In conversations about the sad state of science literacy in America, Sputnik usually comes up. (It's not at Godwin's Law status yet, but it's close.) The argument is that we either are in a "Sputnik moment" that researchers can use to make the case for greater investment in science, or that we need such an event to reinforce the importance of science in this country.
The problem is, as David Goldston pointed out in this week's issue of Nature, that the story isn't so simple. America was not a scientific backwater at the time of the launch of Sputnik, and (as is often the case with events said to spark revolutions or renaissance) science spending was already on the increase beforehand. Sputnik may have placed a little more emphasis on technological development, but the change it spurred in science was not as dramatic, instantaneous, or sweeping as people seem to believe.
Our affinity for simple, heroic stories of triumph and progress might even hinder present efforts to gain more support for science because we are hoping for something unrealistic. As Goldston concludes;
As George Orwell put it, whoever controls the past controls the future. The stories we tell about the past influence how we go about building the future and how we respond to political obstacles today. The Sputnik itself was benign, but the heroic tale that it spawned can cause real damage. Scientists present the story as a heartening and apolitical Aesopian fable: science is first ignored, then the need for it is recognized by all, and then it rides singlehandedly to the rescue of the nation. That has left the scientific community far too easily discouraged when it confronts the real political world and needlessly short of stories to deploy on its own behalf.
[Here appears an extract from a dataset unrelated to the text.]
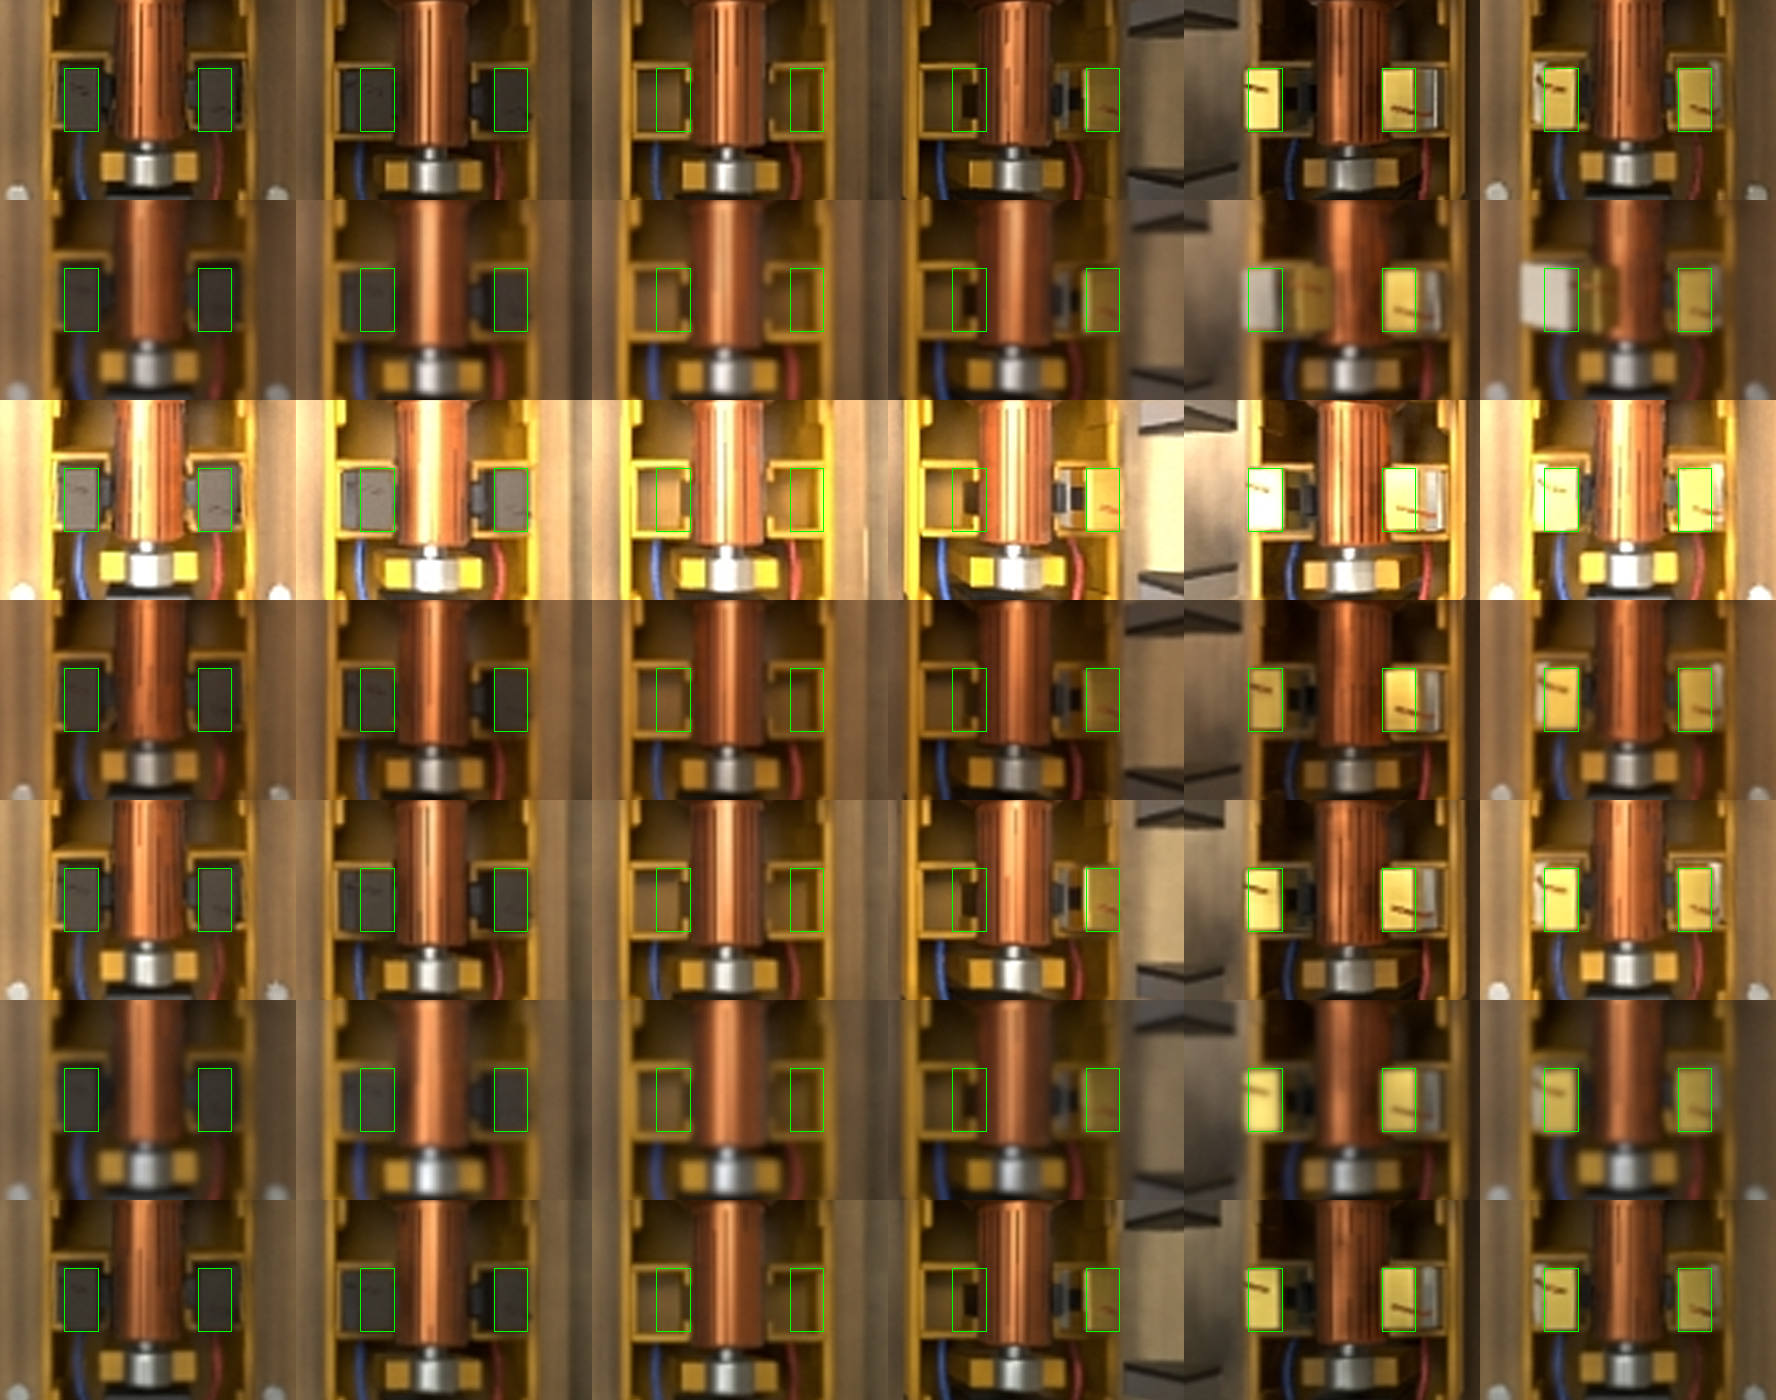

Over the past year I have taken a much greater interest in the history of science, and it is surprising how often laments of the past mirror those made by scientists today. The problem is that too many scientists want to appeal to history for guidance but don't know how to separate favorite stories from real history. There has always been a struggle to improve science education and gain more funding for research, and some periods are more lean than others, but we do a disservice to ourselves if we continue to believe that science can be catapulted to the forefront if we make the situation sound dire enough.
- Log in to post comments
The story in microcosm:
Isaac Asimov wrote on several occasions that it was Sputnik which motivated him to become a full-time science writer and work for the education of the country. (He was happy to see his books translated into Russian, too.) However, he had been writing both science fiction and straight-up science for years before Sputnik; what changed was not so much his career but rather his emphasis and proportion.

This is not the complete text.